Valider le hiérarchisme au nom de l’antiracisme

Le refus des opposants est motivé soit par un mépris ou une détestation des autres animaux, soit, dans le cas où ces opposants se veulent antispécistes, par la crainte d’être assimilé aux autres animaux, c’est-à-dire « déshumanisé ». Ni l’un ni l’autre ne sont recevables d’un point de vue antispéciste, car, comme le dit Paola Cavalieri, « la « déshumanisation » – c’est-à-dire, l' »animalisation » – est vue comme une dégradation parce que les animaux sont déjà dégradés, dès le départ10». Si un antispéciste acceptait ce genre de raisonnement, il validerait l’idée spéciste que les autres animaux sont méprisables pour la seule raison qu’ils ne sont pas humains. Il n’est tout simplement pas possible d’être antispéciste et refuser par principe d’affirmer que les animaux non humains sont nos esclaves – c’est-à-dire, les esclaves des humains, quelle que soit leur couleur de peau – au seul motif qu’il est dégradant pour certains humains d’être comparés à eux.
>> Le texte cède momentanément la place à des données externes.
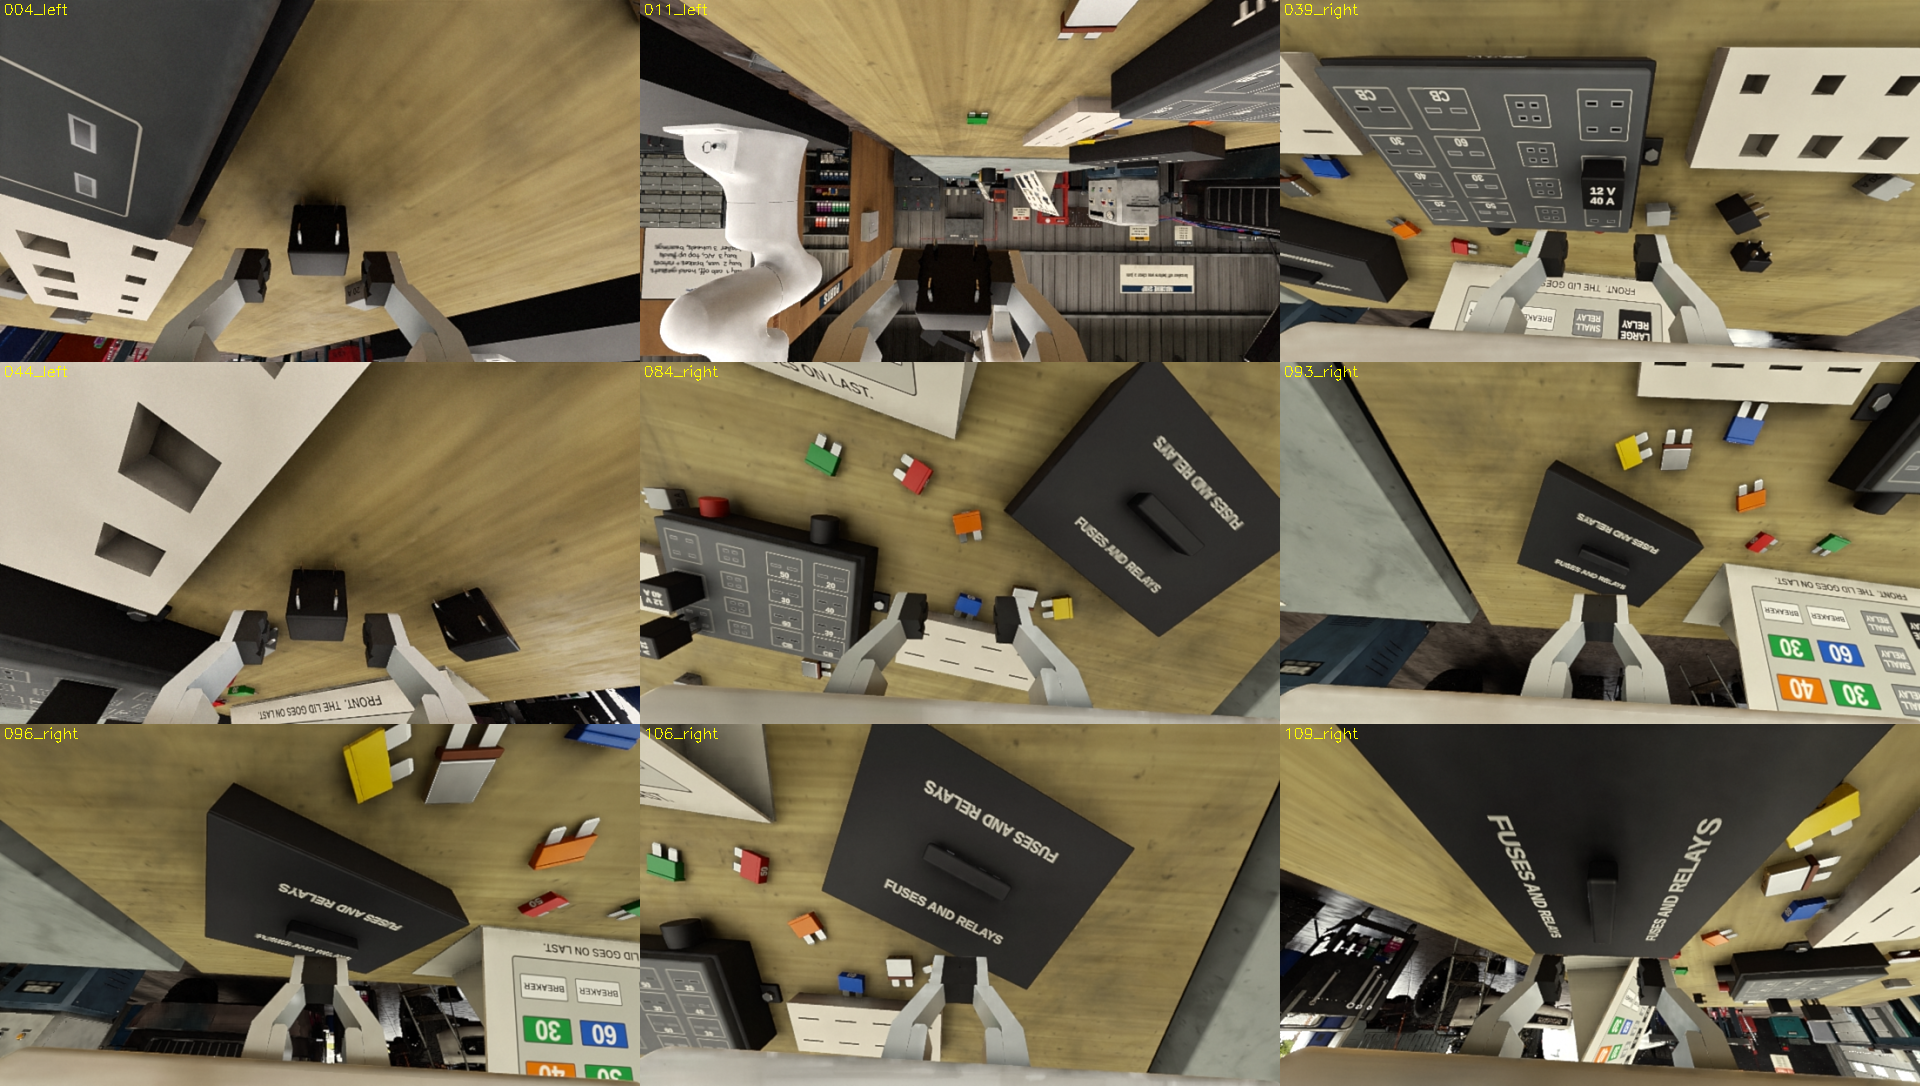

Ainsi, nous pouvons dire avec Marjorie Spiegel que « [c]omparer la souffrance des animaux à celle des Noirs (ou tout autre groupe opprimé) n’est offensant que pour le spéciste : celui qui a adhéré aux idées fausses sur ce que sont les animaux11. » Et dès lors il est clair que, comme l’écrit David Olivier : « Les Noirs qui ne veulent pas qu’on parle d’esclavage à propos des non-humains parce qu’ils se sentent insultés ou ont peur que leurs camarades se sentent insultés ne parlent pas en tant que Noirs antiracistes mais en tant que spécistes12. » Les antispécistes ont donc raison de rejeter l’accusation selon laquelle ils seraient incapables de mener une analyse conceptuelle objective. Mais on peut leur objecter que, quand bien même ils y parviendraient, cela ne leur donne pas le droit d’en livrer les conclusions.

D’une manière intellectuellement (mais non politiquement) douce, en effet, les opposants se disent prêts à accepter la justesse des positions antispécistes quant à l’esclavage animal sur le plan conceptuel ; mais ils leur demandent de bien vouloir y renoncer afin de ne pas contribuer à fragiliser un peu plus la position des Noirs dans notre société où sévit le racisme en ravivant leur animalisation, encore bien vivante, qui permet de les mépriser et de les discriminer. En bref, cet antispécisme qui assume ses positions conduirait au racisme avec l’indécente et coupable légèreté typique de cette « véganie blanche » qui n’a que faire de ce que subissent les Noirs. Mais où est l’indécence en réalité ? Ne pas vouloir parler d’esclavage animal par crainte d’être comparé aux animaux non humains serait équivalent par exemple à ne pas vouloir parler d’esclavage sexuel par crainte d’être comparé aux femmes, qui en sont les principales victimes. Serait-il décent de demander aux féministes ou aux proféministes d’accepter de renoncer à cette terminologie au seul motif d’éviter une comparaison qu’on jugerait dégradante pour les Noirs ? Certainement pas. Alors, pourquoi serait-il décent de demander aux antispécistes de renoncer à parler d’esclavage animal du seul fait que la comparaison est dégradante pour les Noirs ?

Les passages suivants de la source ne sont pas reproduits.